The kind of willingness to learn I am describing here is mostly unobservable and unknowable to me. I cannot assess it, quantify it, or otherwise grade you on it. But I know that students who bring this willingness will usually manifest other, observable behaviors: attendance, participation, engaged and respectful attitudes toward colleagues and me, energy and respect. It does not ALWAYS look like that: some of the students whose willingness is deepest say the least in class, and there are many ways of learning that I seek to respect and nurture. But generally, I’ll know it, in the ways I need to in order to teach well.
If I don’t know how you’re engaging, I may ask you. If I see evidence that you have missed something important, I may point it out to you. I may suggest a different way for you to use your language, or draw your attention to something I think you need to attend to more. If I do that, please know that I am doing what I was brought to this institution to do; if I ever do it in a way that discomforts you, I am happy to hear and discuss that. But I also understand that some of what we need to learn is uncomfortable, and that there is no way to learn it without being put out into the cold, so to speak, until we grow into other ways to be. I will not shirk from that part of the work — though a considerable part of both of us might want to — because I want to be the best teacher that I can possibly be. You deserve no less.
So before our time together starts, please understand that we’re not signing a contract here. We are not about to have a predictable, measurable value exchange. We can’t know what each other are bringing to the table thoroughly enough to call it that. Even though things of great value are about to be put into play. Our energy and our time, yes — but also our trust, our sense of what is of most worth and what is most sacred: ourselves.
It is perhaps better to say that we’re about to embark upon a shared journey, and I’ve been asked and trusted to guide you on it the absolute best I can. You’re on the journey too, and have a responsibility to shape what we do together, where to go. I have done my best here to outline what I think that usually looks like. I may have missed or misstated something; I am still learning how best to guide such journeys, and hope to for the rest of my life.

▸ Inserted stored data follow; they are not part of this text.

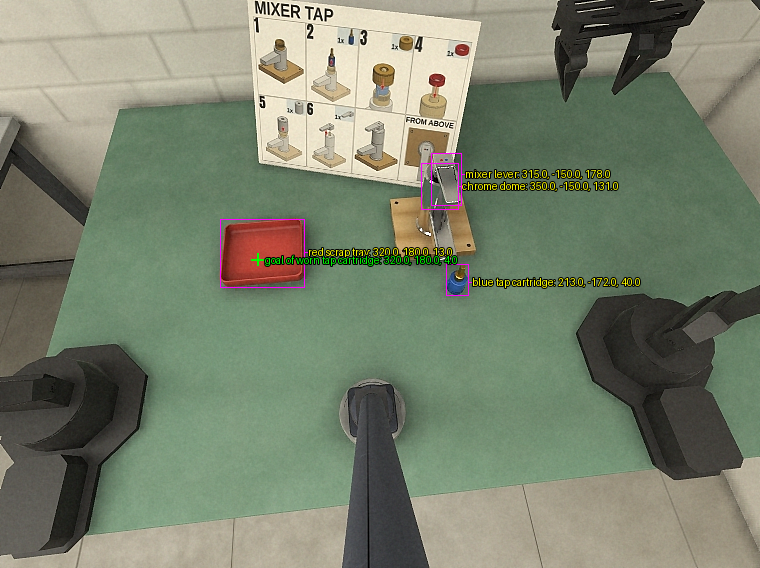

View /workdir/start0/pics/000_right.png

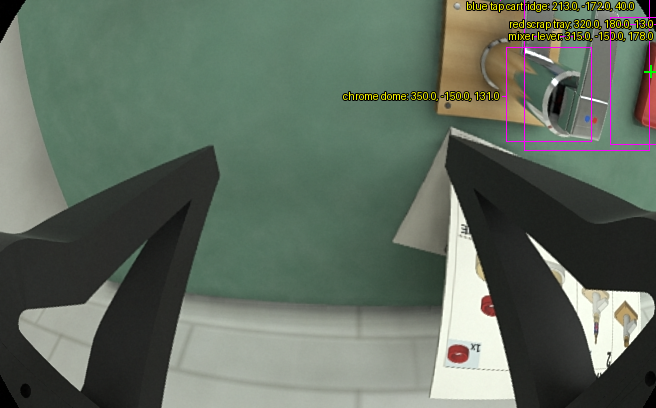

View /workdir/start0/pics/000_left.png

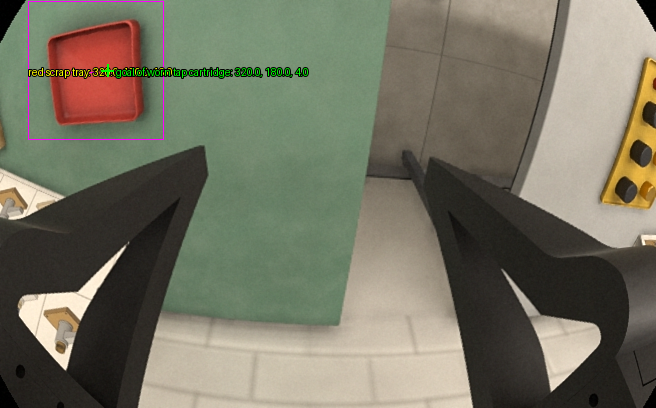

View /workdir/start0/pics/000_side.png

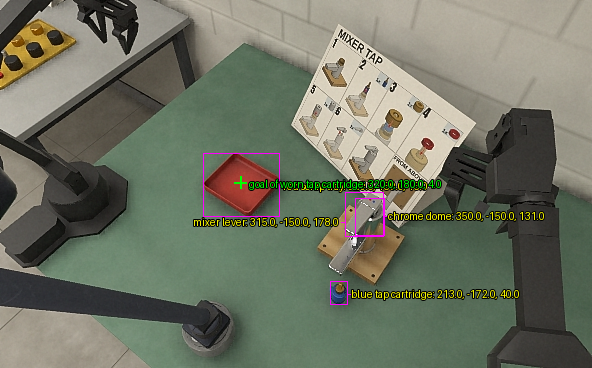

Thank you for joining me. I will do my best to be worthy of your trust, and your investment in learning and expanding yourself. I invite you to bring all you are to this work as well, so you may be similarly improved and, perhaps, transformed.
*This is one of the reasons that efforts by hospitals and insurance companies to quantify the effectiveness of doctors in the mortality rates of their patients has been so roundly rejected by the powerful associations of physicians that speak with one voice for them. It is also one of the reasons why the similar drive to talk about teachers’ effectiveness in terms of their student’s test scores is misplaced and harmful. Though note that the change to what a teacher’s “value-added” is has been almost completely accomplished, which says much about the relative power of teacher and doctors in the world to shape the realities of their work.